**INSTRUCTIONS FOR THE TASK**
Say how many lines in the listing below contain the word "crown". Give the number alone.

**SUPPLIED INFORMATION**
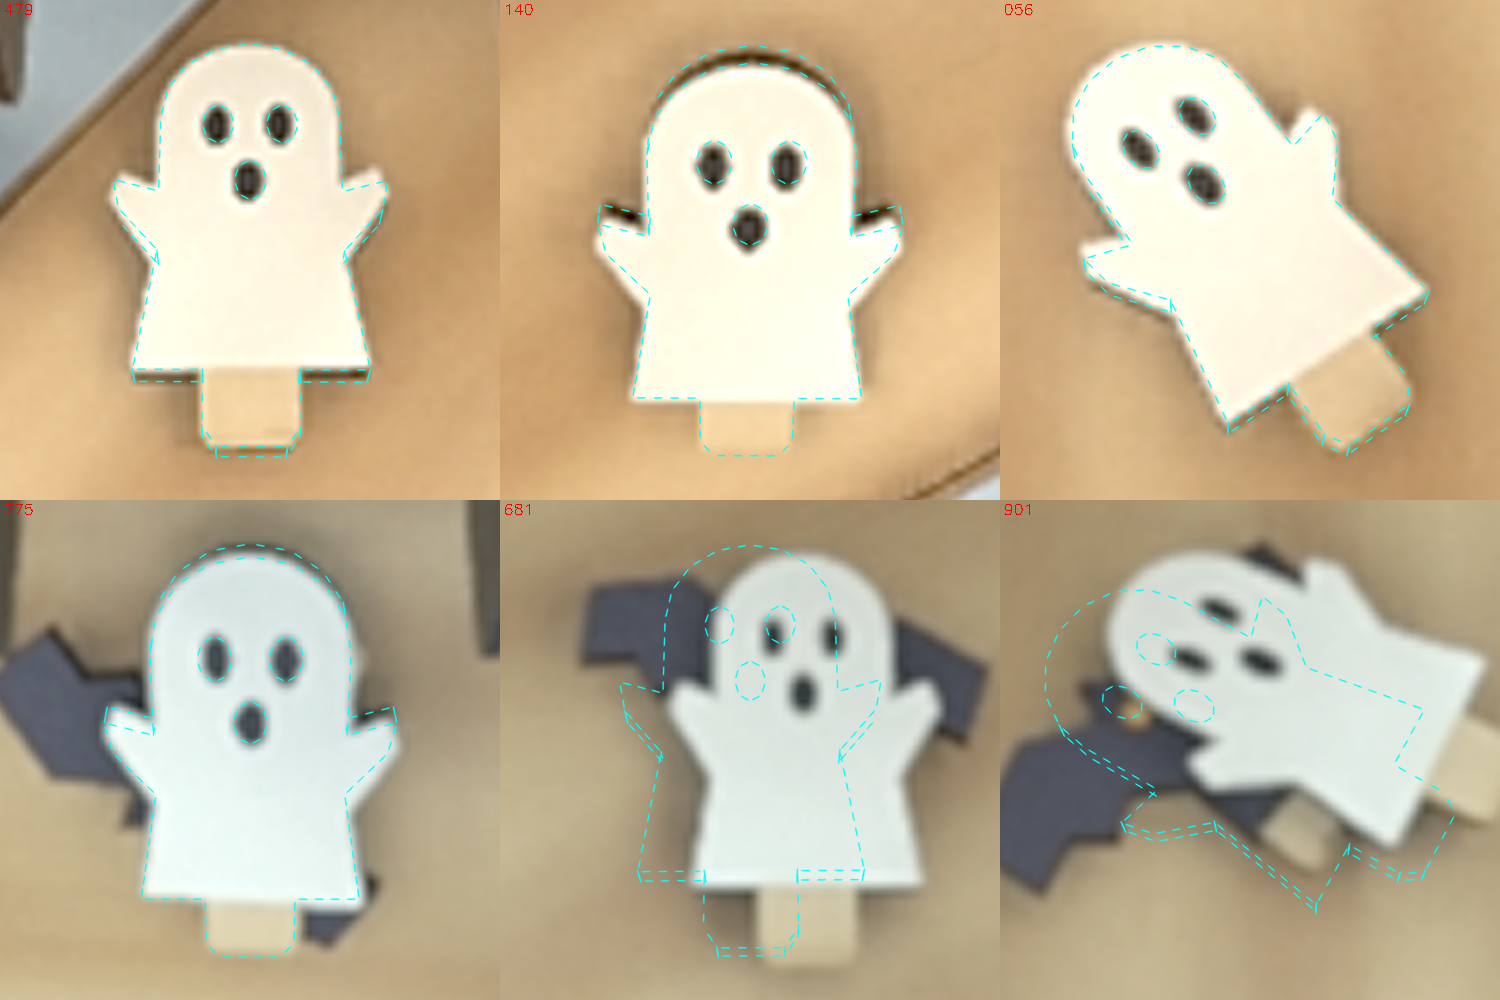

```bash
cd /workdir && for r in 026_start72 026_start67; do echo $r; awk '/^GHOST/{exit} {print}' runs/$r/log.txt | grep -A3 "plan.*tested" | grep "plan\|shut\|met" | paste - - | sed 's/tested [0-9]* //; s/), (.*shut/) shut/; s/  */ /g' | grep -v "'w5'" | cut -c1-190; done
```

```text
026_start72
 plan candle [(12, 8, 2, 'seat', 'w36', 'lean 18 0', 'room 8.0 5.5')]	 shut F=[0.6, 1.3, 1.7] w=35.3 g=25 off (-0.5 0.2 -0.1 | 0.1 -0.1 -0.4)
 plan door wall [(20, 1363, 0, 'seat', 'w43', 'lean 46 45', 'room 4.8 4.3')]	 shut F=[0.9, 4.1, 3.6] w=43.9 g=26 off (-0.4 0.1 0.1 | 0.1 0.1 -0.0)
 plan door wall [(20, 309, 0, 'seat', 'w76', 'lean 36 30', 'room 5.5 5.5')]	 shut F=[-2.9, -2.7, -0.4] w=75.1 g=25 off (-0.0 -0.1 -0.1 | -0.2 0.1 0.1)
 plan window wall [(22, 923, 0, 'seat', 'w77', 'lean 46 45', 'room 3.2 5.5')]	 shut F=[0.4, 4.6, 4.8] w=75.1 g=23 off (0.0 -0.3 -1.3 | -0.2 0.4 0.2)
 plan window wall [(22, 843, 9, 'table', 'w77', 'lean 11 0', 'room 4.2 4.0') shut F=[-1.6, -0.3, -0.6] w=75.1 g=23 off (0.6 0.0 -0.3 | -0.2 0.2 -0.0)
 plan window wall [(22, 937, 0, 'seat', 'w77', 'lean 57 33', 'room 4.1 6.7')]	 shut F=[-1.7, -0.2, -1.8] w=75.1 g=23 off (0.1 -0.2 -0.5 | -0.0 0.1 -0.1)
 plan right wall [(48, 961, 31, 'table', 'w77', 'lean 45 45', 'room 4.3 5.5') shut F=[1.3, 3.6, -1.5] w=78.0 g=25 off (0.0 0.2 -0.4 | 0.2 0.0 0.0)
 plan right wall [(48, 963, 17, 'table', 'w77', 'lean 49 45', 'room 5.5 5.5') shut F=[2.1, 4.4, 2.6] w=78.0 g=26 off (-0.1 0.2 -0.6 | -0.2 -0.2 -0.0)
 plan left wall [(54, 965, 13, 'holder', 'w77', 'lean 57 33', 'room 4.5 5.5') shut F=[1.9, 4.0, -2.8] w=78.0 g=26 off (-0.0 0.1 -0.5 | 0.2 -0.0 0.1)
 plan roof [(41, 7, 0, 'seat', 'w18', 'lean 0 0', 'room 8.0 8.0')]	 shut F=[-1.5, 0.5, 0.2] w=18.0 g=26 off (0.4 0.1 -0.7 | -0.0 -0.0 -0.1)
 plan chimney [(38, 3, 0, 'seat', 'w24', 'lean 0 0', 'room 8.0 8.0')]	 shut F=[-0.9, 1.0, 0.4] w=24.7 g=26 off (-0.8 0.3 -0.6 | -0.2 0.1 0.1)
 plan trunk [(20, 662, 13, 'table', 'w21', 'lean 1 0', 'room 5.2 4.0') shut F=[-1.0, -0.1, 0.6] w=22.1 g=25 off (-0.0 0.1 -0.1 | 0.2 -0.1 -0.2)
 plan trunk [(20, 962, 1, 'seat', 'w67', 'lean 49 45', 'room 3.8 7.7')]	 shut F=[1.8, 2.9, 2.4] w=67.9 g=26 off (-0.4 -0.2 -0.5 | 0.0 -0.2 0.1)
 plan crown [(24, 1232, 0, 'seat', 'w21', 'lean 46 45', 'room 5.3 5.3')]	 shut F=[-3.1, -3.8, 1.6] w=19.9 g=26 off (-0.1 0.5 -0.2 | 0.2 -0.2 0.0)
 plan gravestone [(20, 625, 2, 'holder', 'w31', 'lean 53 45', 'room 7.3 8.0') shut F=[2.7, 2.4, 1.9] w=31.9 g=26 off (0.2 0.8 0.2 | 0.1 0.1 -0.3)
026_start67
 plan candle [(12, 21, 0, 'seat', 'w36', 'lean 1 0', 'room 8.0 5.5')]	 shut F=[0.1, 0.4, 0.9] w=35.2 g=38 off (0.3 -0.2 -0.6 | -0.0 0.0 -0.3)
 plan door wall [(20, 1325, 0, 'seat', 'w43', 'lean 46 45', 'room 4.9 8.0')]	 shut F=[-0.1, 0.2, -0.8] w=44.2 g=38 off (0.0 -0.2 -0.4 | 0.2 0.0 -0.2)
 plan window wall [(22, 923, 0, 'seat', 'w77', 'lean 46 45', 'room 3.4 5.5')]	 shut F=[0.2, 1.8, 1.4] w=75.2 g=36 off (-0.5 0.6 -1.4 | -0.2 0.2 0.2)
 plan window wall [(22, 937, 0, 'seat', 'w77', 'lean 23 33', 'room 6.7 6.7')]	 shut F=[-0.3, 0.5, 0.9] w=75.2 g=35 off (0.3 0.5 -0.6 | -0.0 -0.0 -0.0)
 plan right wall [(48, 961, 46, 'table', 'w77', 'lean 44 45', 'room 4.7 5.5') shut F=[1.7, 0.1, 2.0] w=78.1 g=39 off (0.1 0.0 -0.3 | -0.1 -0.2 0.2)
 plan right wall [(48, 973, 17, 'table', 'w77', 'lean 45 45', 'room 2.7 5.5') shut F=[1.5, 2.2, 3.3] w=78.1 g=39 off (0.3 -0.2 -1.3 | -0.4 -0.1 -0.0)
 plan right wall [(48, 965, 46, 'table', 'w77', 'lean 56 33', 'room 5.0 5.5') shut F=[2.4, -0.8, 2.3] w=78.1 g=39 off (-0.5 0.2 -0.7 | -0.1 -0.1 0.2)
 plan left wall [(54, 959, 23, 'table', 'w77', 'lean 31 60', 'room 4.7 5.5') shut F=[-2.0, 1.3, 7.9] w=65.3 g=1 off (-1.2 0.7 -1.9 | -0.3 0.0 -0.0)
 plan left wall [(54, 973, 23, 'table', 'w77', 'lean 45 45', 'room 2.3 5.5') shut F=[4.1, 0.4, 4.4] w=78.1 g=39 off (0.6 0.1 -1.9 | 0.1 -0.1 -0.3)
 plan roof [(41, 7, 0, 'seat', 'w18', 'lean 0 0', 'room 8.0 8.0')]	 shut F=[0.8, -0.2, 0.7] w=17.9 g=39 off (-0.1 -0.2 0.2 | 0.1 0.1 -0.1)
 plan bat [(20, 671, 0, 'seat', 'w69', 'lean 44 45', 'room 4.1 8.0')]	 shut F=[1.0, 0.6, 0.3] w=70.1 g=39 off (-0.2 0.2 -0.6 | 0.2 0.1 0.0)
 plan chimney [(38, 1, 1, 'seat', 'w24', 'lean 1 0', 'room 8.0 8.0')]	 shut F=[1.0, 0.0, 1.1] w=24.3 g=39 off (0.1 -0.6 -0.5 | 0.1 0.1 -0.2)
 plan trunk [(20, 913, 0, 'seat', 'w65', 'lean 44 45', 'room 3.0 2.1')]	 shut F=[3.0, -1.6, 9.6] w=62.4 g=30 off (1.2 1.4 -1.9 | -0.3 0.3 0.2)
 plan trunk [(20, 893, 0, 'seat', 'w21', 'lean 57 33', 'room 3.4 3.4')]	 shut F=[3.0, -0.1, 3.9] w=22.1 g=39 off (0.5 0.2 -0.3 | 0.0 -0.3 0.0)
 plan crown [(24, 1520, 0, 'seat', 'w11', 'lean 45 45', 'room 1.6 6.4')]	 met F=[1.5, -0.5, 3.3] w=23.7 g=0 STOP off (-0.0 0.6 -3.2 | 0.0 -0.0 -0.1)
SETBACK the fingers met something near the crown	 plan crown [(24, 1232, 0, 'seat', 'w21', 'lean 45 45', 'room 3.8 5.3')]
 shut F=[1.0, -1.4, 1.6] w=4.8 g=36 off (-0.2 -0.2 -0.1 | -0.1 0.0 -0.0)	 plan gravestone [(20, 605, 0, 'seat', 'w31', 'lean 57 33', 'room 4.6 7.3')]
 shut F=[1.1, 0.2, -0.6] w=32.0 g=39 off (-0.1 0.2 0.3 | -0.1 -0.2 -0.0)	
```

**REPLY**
3